I grew up playing technical death metal with progressive elements. Doing so took a LOT of work. Hours every single day just to keep up and wrap my hands and mind around what I had to do. Odd time signatures, sweeping, key changes, tempo changes, often while singing, too. Not everything that I wrote or played was a masterpiece, but most of it was good.
I’ve been playing for over twenty five years now. Though I still listen to a good bit of technical music, what I got into in the last five years or so was darker folk music that has a similar vibe to a lot of darker metal in tone and subject material, but that’s almost entirely acoustic. I’ve found that a lot of the people that make this music are serious metalheads themselves, which tells me that I’ve found a good place.
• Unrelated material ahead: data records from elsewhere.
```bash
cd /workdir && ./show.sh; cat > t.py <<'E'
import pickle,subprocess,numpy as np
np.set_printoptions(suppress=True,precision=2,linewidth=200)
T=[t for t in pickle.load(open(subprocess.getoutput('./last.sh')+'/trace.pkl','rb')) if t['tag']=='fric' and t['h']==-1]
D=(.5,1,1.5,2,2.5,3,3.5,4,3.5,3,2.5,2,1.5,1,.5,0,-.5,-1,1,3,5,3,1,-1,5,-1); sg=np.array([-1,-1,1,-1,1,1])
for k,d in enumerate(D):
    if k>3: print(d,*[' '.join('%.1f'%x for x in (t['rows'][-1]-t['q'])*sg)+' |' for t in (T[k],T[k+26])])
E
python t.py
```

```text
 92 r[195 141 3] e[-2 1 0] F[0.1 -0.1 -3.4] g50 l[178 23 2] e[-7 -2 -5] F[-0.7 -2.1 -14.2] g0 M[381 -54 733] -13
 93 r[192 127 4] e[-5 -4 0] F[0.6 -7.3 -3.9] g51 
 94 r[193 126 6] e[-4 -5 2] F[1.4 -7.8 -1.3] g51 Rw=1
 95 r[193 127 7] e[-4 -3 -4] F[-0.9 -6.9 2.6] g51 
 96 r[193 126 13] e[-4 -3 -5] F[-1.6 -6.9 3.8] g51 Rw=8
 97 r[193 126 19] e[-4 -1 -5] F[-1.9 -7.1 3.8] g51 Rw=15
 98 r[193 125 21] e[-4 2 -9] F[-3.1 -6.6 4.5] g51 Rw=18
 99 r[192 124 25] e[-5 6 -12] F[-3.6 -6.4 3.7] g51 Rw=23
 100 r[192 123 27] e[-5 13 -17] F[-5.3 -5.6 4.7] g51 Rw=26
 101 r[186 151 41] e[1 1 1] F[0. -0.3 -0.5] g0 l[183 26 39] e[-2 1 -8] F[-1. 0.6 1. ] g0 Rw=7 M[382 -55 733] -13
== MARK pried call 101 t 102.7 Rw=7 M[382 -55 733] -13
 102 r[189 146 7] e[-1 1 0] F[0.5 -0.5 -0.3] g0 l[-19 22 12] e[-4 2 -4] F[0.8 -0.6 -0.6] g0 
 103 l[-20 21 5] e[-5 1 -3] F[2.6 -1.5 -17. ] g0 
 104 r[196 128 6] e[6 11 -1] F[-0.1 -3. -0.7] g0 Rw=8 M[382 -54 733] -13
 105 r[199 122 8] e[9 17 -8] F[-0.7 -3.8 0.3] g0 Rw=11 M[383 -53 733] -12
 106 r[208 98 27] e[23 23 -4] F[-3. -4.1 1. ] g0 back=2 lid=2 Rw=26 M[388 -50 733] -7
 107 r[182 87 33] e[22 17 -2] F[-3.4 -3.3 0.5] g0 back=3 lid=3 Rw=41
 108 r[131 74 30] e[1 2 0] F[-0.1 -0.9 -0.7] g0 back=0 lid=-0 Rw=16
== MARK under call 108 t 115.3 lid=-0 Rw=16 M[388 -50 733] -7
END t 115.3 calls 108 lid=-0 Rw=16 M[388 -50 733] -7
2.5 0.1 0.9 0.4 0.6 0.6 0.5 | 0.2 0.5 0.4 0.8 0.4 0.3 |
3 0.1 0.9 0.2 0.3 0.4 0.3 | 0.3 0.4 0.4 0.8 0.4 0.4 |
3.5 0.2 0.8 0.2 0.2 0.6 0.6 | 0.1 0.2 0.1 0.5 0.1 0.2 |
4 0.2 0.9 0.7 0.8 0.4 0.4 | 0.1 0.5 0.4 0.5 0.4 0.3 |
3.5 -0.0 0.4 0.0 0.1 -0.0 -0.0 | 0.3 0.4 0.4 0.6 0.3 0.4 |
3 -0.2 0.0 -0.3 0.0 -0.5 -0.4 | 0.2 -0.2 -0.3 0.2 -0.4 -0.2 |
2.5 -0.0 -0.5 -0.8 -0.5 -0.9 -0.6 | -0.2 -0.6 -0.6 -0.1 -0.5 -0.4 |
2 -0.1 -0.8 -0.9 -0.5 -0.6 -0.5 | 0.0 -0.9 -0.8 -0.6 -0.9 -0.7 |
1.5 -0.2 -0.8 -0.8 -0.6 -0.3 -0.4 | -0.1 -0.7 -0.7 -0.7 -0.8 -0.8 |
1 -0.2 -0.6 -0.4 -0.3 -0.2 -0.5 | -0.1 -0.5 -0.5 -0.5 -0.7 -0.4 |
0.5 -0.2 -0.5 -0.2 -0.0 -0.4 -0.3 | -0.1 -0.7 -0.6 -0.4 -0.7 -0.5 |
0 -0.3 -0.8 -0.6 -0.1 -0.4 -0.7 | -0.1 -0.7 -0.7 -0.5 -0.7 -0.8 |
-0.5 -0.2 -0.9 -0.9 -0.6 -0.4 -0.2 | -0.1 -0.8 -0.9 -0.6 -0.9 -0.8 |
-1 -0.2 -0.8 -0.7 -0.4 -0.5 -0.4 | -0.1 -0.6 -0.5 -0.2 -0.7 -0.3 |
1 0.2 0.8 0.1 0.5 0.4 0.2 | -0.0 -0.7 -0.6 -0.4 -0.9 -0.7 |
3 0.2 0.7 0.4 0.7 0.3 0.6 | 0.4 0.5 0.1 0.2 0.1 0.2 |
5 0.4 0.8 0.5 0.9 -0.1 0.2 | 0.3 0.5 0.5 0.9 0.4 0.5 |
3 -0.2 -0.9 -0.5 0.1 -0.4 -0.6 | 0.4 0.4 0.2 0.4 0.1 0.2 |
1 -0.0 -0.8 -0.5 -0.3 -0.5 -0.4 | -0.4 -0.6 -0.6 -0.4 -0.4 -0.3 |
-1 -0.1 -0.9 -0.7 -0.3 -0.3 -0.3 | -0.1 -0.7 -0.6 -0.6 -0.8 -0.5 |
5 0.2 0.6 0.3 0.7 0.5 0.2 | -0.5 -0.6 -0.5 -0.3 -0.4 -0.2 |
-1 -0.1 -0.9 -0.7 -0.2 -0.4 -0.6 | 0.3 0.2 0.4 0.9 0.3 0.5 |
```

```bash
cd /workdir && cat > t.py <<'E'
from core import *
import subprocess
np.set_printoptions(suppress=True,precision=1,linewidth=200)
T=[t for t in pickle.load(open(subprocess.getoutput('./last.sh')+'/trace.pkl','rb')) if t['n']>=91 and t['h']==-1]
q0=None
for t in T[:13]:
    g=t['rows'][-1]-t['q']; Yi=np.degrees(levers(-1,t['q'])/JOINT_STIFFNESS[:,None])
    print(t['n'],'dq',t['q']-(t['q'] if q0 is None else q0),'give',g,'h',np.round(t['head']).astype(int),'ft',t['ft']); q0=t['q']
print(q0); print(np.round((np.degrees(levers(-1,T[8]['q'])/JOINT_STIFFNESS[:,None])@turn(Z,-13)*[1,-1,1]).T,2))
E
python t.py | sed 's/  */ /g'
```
Writing this music has been a real challenge. First of all, as a singer/guitarist/songwriter this means that now people can actually understand my lyrics, and authenticity is huge in this genre. Second of all, the guitar parts are not the focus; if I wanted to write a killer guitar part before, if I struggled to understand where to go or how to fit it in there, there were a few things that I could almost always do. When it’s just me and an acoustic guitar, I have to be vulnerable, and writing one song takes longer for me now and is overall tougher than writing five technical death metal songs ever was for me. I have to actually put myself out there, and even if the guitar part is simpler now, I have to write it and play it without any irony or apathy.
I’m not saying that simpler music is better, or that technical guitarists “have no feel, man.” I’m saying that for me, what I’m doing now is immensely more difficult, and it’s made me a far better guitarist than I ever thought I could be.
I’m curious if anyone else has had similar experiences.